Un jeune homme, aux cheveux teints en vert, les ongles manucurés… il avait pour nom : Charles Baudelaire.
(Par Bernard Vassor)
Quand, lassés des après-midis de la « Brasserie des Martyrs », des « jeunes gens de lettres » voulaient tromper l’ennui, ils descendaient de Notre-Dame de Lorette pour se rendre sur les boulevards (guidés par le Rétif de la Bretonne du XIX° siècle, Alexandre Privat d’Anglemont, aidé lui-même par Alfred Delvau) : Baudelaire, Gustave Mathieu, Monselet, La Bédolière, Desnoyers, Guichardet, et, parfois Alphonse Daudet et Mürger.
Le « Cénacle » commençait une longue déambulation dont la première étape était rue du faubourg Montmartre, dans ce petit café qui ne portait pas de nom. Il était constitué uniquement d’une salle longue et étroite, « un tir au pistolet » disait Gustave Mathieu.
Deux rangées de tables couraient tout le long de l’établissement ; dès que la joyeuse bande était attablée, c’étaient des chansons, des cris des rires qui fusaient.
L’endroit était parfois fréquenté par des hommes politiques.

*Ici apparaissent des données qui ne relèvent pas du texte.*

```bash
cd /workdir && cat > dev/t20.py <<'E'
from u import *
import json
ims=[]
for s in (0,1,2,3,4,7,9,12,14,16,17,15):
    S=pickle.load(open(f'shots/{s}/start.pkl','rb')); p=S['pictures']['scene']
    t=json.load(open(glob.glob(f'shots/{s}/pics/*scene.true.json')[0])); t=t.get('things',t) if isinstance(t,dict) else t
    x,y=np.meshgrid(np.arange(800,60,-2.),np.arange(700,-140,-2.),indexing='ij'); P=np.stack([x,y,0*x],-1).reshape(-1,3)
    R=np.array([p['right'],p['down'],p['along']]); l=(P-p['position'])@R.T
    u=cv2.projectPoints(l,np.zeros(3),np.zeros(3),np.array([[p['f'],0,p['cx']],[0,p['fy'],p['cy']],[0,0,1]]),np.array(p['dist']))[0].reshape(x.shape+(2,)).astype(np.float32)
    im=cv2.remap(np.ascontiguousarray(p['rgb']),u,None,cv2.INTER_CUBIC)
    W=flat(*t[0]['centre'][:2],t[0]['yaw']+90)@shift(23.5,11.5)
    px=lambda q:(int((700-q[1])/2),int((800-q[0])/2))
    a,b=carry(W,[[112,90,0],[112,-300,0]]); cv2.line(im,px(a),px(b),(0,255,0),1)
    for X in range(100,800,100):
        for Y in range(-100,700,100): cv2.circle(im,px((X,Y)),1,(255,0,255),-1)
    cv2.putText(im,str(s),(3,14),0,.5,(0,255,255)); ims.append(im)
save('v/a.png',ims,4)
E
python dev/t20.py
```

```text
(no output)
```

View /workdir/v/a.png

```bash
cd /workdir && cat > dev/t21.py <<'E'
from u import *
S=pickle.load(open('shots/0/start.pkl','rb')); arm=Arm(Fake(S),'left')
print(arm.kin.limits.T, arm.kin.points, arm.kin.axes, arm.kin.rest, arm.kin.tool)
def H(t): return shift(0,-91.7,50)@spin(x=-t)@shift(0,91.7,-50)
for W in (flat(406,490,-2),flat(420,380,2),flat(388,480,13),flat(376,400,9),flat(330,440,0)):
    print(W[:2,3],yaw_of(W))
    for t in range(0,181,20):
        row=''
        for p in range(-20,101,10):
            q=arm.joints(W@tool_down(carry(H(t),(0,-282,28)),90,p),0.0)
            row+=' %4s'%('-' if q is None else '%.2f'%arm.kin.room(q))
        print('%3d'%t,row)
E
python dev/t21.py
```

Le premier propriétaire était un alsacien, il avait une clientèle composée en grande partie d’Allemands qui occupaient la rangée de gauche de cet établissement. Le café fut racheté par un auvergnat, ce qui lui fit perdre « la pratique » germanique.
L’endroit ne fit jamais parler de lui, sauf dans un petit article dans le Figaro pour son inauguration.
Aujourd’hui, cent cinquante ans après, l’agencement est le même, peut-être que le bar à gauche a été rapporté ?
Alexandre Privat d’Anglemont était un personnage que l’on pouvait difficilement qualifier d’homme de lettres, bien que l’on trouve sous son nom des textes écrits par Baudelaire, Banville, ou Nerval !
Il était l’ami de Balzac, Dumas, Eugène Süe et même dit-on de Delacroix. Son compère Alfred Delvau a dit de lui qu’il était « le plus parfait noctambule qu’on ait vu fleurir sous le dôme étoilé de Paris ».
Né à Sainte-Rose, une petite ville du nord de la Guadeloupe, mort en 1859 à la maison de santé Dubois, rue de l’Aqueduc dans le cinquième arrondissement à l’époque, comme bien d’autres poètes et artistes du XIX° siècle (Mürger, Jean Baptiste Clément etc.).
Un physique à la Dumas (père), « un grand diable de créole, la tête couverte d’une chevelure épaisse, vêtu en toute saison d’un paletot qui n’appartenait à aucune couleur ni à aucune mode, hâbleur autant que monsieur de Crac et le baron de Münchhausen à la fois »[[Théodore de Banville, Mes souvenirs, 1882.]].
Il connaissait tous les cabaretiers par leurs noms, et tous les cabaretiers l’aimaient et prêtaient une oreille complaisante à ses histoires, les cabaretières surtout. Il obtenait ainsi parfois un souper en échange d’un billet d’entrée à un spectacle. Son quartier général était établi aux Pieds Humides, ou chez Paul Niquet, près de la fontaine des Innocents éclairée toute la nuit.
Sa vie commençait dès que s’allumaient les réverbères. On a pu ainsi l’appeler « le petit-fils de Vadé ».
« M. A. Privat d’Anglemont n’a guère plus fait ses vers qu’Eblé, belle et poètes ne faisait les siens. Il était doué d’une excessive sensibilité qui le poussait à produire sous son nom celles des poésies de ses amis dont le succès pouvait être douteux. On a de lui des vers de Baudelaire, des vers de M. de Banville et des vers de Gérard de Nerval »[[Poulet-Malassis, Le Parnasse Satirique.]].
Mille anecdotes savoureuses sont racontées par Firmin Maillard et Alexandre Pothey, historiographes de la bohème littéraire.